在观赏的过程中,在电影行进到一大半时,我已然预感到了结局的悲剧,但我也就是从那一刻起,像是被一股海啸般的大浪迎面扑来,我被震撼了,难以自抑地激动着,热血在燃烧,我感奋着,那些军人,那些冷面、严峻,似乎透出骇人的腾腾杀气的军人让我为他们骄傲和自豪。

这是一群什么样的军人呢?他们曾经在好几年前作为意大利派往科索沃的国际联军,参加了维和活动,并经历了战争的生死考验,可是军官克罗内罗手下的士兵,在返回国土后纷纷染上了白血病死去,克罗内罗由此发现了战场的黑恶────那些以“和平”的名义扔下的贫铀弹污染了生态环境,给军人们带来了死亡灾难和难以想象的后遗症。他多次向上级报告必须停止和清理这一战争罪恶,可是杳无音讯,他只能开始了铤而走险。

克罗内罗率领着他手下的十二名“信徒”(后来我们知道他们亦染上了战争后遗症:白血病),组成了一支命名为“信徒行动”的特别部队,袭击并包围一家民用医院,将医院中的所有病人与医护人士挟为人质,并向政府提出要求,结果被拒绝。
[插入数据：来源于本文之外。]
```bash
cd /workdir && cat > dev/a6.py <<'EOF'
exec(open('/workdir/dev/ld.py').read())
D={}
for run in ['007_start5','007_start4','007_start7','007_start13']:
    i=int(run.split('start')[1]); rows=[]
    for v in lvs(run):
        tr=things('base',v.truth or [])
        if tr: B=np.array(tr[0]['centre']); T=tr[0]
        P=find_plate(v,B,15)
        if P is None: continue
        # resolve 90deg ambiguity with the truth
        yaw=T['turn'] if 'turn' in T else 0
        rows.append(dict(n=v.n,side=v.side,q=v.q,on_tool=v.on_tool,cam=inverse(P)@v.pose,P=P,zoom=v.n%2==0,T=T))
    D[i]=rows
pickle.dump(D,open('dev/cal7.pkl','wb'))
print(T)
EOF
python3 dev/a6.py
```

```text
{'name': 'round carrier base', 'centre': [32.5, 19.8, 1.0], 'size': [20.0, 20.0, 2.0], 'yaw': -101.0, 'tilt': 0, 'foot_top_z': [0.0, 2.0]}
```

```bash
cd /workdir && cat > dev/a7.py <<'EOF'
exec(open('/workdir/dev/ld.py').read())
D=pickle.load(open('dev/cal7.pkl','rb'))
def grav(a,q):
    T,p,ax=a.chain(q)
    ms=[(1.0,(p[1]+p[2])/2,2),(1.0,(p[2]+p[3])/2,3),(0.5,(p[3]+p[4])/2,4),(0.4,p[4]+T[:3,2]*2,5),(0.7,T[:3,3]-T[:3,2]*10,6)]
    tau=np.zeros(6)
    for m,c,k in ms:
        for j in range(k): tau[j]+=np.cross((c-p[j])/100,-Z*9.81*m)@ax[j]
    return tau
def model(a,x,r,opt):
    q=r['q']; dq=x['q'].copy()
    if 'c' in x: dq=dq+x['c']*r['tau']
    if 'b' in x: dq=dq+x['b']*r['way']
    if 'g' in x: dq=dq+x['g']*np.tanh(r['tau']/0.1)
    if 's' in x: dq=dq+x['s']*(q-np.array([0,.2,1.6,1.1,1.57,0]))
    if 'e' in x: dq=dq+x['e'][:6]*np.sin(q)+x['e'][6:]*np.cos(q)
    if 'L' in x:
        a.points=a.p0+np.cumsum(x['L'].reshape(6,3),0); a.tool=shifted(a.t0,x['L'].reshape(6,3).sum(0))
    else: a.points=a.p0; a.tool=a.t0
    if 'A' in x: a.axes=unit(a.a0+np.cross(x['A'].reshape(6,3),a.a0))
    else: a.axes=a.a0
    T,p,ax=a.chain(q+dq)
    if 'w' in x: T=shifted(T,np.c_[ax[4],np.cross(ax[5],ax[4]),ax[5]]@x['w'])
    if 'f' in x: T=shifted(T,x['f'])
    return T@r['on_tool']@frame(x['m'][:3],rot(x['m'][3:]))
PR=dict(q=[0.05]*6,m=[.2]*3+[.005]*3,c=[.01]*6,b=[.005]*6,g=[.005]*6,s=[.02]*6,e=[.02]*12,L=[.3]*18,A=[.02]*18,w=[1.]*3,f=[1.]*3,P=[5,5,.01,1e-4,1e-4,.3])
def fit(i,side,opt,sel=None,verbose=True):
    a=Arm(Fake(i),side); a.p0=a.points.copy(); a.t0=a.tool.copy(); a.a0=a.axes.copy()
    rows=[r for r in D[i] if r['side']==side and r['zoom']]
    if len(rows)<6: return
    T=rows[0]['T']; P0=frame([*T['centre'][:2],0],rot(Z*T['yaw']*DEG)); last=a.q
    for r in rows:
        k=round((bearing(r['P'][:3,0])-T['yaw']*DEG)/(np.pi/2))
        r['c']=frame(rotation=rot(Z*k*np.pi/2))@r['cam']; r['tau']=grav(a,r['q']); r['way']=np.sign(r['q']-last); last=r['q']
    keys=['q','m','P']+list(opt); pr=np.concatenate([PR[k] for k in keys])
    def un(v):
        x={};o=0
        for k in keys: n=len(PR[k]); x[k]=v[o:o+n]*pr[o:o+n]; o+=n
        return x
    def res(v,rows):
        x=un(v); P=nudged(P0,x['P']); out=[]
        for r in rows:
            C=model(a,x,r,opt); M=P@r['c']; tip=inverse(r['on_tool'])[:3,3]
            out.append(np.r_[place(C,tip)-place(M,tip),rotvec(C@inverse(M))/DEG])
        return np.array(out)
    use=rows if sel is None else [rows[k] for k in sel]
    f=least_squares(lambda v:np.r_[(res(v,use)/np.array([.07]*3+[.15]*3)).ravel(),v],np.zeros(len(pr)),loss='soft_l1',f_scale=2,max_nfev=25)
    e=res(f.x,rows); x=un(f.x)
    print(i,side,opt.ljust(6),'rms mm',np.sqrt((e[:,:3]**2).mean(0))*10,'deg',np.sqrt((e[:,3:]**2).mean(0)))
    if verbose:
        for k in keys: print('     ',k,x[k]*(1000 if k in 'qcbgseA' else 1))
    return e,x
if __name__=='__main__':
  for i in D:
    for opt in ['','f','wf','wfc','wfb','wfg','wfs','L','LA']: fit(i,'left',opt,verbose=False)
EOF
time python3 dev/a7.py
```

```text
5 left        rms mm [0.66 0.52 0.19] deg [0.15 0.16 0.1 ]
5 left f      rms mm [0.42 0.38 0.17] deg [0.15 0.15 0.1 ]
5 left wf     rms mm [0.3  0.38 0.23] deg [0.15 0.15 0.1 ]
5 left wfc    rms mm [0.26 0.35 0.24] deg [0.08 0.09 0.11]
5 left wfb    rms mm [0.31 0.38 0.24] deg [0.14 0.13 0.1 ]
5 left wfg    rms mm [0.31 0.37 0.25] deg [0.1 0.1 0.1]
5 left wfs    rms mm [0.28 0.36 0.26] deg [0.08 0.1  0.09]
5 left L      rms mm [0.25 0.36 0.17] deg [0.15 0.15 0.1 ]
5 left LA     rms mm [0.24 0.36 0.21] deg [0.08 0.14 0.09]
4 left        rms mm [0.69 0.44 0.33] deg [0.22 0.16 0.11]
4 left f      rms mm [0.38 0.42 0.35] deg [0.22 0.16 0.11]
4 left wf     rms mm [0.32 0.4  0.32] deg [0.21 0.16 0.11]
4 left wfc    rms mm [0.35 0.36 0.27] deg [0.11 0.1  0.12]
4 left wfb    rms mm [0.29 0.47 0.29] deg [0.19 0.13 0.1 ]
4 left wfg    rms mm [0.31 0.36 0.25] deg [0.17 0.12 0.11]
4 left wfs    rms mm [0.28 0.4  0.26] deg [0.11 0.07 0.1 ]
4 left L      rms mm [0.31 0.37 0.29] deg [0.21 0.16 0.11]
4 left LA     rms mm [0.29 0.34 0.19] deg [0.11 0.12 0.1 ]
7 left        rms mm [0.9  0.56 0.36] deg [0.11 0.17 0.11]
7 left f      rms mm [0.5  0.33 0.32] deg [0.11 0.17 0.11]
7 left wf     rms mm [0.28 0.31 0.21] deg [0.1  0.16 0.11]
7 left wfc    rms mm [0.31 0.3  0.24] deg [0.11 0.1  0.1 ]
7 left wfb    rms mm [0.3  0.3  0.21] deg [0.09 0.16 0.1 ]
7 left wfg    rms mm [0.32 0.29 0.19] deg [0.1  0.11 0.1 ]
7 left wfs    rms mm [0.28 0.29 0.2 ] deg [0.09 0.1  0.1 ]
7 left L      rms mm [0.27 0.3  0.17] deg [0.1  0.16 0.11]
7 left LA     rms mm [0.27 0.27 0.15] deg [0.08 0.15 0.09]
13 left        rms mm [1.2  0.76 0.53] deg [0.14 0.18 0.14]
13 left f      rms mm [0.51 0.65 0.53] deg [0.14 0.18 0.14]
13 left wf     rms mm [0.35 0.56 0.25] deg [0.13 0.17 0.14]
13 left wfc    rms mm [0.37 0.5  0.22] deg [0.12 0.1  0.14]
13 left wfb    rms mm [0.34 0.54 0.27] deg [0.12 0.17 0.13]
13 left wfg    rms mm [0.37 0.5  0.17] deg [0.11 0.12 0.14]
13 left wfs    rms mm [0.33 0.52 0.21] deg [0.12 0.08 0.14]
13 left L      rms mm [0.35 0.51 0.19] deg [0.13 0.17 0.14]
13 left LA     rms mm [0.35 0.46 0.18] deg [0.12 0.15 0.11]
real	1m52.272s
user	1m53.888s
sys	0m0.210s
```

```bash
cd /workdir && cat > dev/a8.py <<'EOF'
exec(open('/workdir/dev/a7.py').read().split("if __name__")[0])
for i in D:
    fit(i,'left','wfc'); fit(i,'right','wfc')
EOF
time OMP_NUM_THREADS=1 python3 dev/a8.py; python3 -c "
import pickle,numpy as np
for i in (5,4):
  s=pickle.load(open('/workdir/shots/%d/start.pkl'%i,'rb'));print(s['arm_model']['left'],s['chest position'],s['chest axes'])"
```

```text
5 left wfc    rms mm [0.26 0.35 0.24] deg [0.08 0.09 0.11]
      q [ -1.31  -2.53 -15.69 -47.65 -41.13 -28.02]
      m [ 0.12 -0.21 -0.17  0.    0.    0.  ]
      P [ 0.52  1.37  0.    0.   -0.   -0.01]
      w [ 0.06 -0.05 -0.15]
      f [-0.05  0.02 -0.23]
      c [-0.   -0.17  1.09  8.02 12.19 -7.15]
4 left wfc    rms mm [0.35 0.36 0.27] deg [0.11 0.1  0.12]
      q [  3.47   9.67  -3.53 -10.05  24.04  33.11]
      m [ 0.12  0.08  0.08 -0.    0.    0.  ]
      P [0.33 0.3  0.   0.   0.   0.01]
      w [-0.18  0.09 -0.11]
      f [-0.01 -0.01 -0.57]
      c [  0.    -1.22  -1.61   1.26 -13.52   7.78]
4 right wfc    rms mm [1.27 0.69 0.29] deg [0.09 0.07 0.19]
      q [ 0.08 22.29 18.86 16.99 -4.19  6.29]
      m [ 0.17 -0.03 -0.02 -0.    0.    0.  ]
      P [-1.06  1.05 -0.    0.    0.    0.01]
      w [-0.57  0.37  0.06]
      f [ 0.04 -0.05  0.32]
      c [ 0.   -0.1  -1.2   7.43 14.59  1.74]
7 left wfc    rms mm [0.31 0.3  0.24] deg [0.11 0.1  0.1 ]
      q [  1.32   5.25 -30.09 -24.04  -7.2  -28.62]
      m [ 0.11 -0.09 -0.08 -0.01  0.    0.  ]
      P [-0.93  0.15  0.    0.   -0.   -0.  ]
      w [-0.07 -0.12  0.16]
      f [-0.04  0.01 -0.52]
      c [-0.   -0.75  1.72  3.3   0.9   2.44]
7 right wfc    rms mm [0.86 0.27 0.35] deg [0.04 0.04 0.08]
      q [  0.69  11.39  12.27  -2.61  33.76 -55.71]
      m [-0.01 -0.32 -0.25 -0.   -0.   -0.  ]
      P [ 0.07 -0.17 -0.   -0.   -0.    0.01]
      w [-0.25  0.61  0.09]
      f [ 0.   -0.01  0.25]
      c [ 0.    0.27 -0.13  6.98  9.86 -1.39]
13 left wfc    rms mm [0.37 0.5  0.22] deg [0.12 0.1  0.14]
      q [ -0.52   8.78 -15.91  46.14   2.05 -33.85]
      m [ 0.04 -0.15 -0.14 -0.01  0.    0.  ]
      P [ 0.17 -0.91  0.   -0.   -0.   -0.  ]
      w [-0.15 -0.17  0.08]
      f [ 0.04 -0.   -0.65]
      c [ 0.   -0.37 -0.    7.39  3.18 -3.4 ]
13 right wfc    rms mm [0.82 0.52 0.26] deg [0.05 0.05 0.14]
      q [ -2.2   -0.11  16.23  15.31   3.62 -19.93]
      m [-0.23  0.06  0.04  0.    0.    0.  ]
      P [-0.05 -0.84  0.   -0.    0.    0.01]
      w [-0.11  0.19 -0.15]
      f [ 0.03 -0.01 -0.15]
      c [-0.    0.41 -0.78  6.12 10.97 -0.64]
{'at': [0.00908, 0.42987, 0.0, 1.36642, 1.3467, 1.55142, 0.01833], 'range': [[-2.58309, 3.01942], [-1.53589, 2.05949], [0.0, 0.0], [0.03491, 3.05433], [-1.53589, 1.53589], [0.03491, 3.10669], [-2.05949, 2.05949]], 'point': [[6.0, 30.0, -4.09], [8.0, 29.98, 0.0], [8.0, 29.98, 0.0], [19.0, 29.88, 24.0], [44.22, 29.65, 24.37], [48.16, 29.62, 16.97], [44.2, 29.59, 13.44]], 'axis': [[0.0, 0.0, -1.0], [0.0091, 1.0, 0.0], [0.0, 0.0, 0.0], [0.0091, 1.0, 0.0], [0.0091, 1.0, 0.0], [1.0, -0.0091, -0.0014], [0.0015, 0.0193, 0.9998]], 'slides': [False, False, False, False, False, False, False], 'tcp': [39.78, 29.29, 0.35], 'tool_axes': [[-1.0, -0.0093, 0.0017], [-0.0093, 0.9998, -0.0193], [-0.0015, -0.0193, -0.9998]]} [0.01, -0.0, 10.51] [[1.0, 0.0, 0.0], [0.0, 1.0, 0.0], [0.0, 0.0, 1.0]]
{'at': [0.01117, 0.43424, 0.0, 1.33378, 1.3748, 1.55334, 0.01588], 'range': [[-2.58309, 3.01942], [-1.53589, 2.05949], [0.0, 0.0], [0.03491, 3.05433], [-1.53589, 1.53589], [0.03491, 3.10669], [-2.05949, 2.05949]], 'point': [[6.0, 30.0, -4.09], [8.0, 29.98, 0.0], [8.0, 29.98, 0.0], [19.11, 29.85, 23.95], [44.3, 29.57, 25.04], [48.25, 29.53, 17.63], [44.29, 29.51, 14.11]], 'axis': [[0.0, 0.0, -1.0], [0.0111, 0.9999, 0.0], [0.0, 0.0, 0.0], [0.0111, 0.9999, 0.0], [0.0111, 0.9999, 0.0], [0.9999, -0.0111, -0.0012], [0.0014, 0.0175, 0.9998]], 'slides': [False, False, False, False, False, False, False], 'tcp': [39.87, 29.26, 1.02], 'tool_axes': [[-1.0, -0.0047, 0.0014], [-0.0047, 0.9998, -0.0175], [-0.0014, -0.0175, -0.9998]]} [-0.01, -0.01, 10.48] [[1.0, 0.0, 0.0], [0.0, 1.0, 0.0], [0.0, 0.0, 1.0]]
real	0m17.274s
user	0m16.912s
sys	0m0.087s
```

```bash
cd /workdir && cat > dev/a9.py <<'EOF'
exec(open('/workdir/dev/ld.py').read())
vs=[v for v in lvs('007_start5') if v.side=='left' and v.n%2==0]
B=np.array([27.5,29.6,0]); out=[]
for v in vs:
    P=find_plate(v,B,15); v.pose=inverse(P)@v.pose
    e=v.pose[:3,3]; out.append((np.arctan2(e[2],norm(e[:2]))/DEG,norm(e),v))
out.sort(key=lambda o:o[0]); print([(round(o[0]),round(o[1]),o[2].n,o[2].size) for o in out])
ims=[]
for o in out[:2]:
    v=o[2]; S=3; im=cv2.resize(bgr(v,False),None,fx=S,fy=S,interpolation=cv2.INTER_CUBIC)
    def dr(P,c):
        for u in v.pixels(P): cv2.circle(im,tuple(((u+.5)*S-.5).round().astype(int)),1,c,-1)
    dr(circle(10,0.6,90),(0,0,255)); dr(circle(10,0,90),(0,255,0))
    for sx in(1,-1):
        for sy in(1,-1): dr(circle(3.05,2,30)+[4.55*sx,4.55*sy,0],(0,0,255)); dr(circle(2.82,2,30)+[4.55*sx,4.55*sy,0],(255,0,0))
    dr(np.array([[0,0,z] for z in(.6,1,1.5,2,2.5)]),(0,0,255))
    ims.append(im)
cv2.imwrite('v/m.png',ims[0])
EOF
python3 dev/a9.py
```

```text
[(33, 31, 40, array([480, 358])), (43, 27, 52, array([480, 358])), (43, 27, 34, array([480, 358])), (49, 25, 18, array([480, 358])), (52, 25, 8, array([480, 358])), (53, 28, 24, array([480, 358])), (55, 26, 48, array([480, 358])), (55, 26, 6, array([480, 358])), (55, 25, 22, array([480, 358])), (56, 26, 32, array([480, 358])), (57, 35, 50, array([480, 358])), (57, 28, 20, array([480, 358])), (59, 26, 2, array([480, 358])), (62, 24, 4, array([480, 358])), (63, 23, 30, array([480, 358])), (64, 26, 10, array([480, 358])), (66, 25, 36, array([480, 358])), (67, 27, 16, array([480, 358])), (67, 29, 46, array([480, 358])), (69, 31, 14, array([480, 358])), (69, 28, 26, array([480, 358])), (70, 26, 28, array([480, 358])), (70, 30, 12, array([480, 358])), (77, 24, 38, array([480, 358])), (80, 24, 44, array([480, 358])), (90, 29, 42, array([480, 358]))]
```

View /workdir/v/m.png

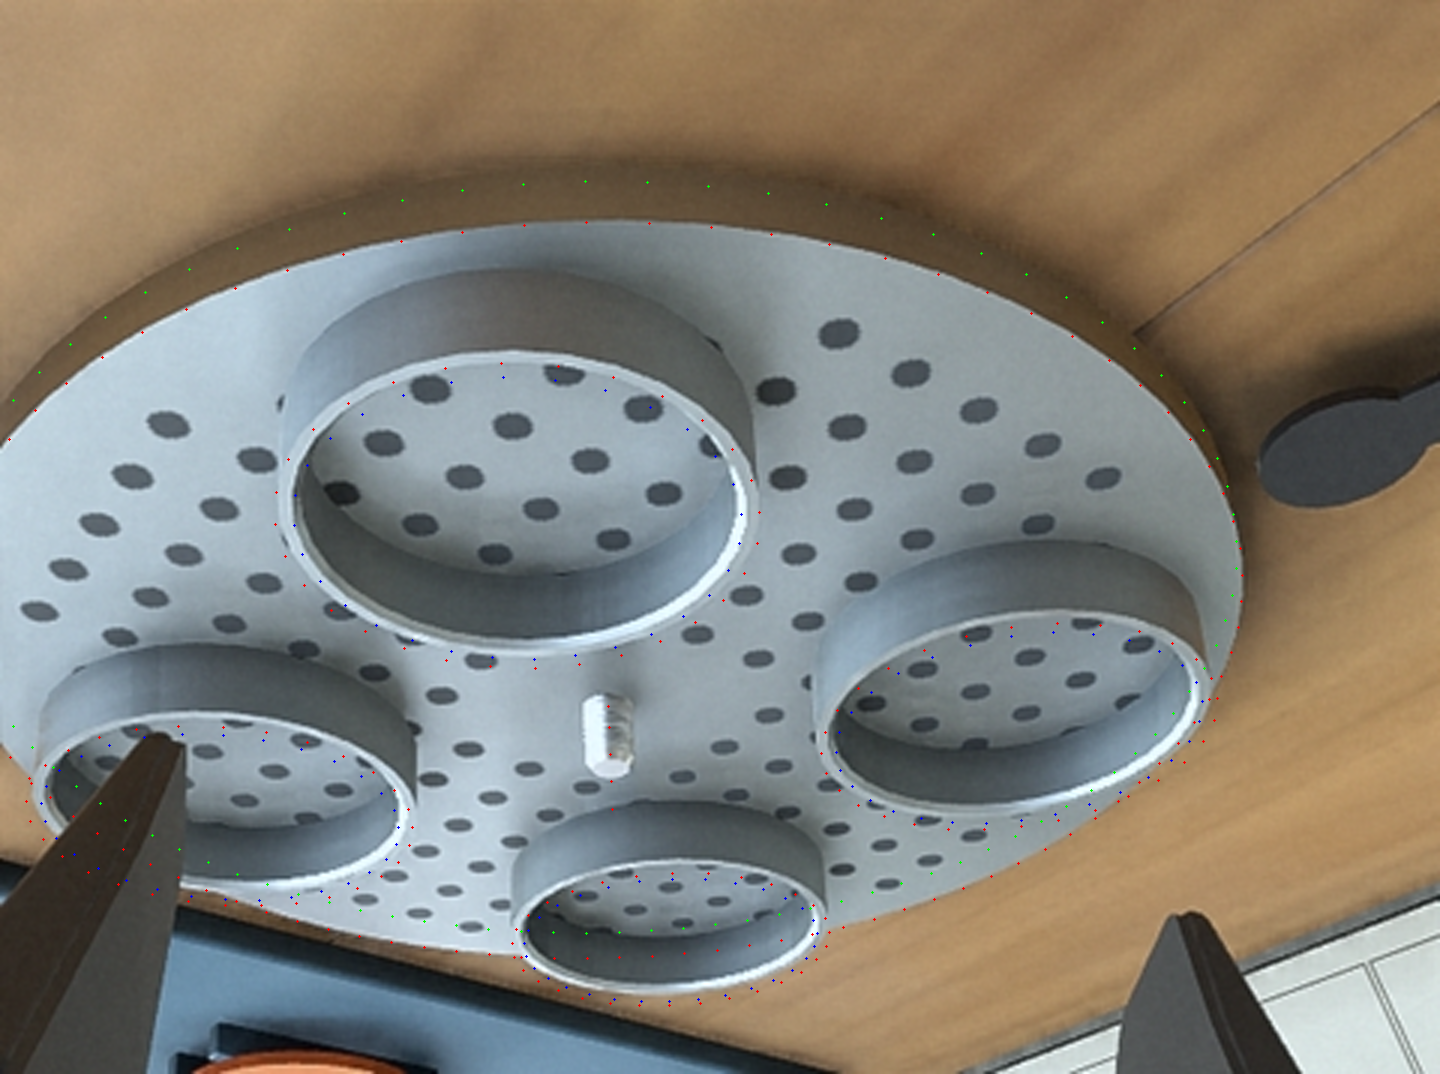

警方开始进攻,但被克罗内罗发现,粉碎了进攻的企图,为此,他“枪杀”了一名人质,随后又释放了所有的在押人质,将“信徒们”集合在一起,军容整洁,仪态庄严,就像是要参加一次隆重的仪仗。

警方这时开始了另一次计划周密的偷袭,克罗内罗对他的“信徒”们说出了最后一句话:我为与你们在一起进行最后一次战斗而感到荣幸,而他的信徒亦作出同样的誓言。

他们视死如归了!

警方的行为非常成功,天上地上步调一致的统一行动,将他们通通击毙,他们没有遇到真正的反抗。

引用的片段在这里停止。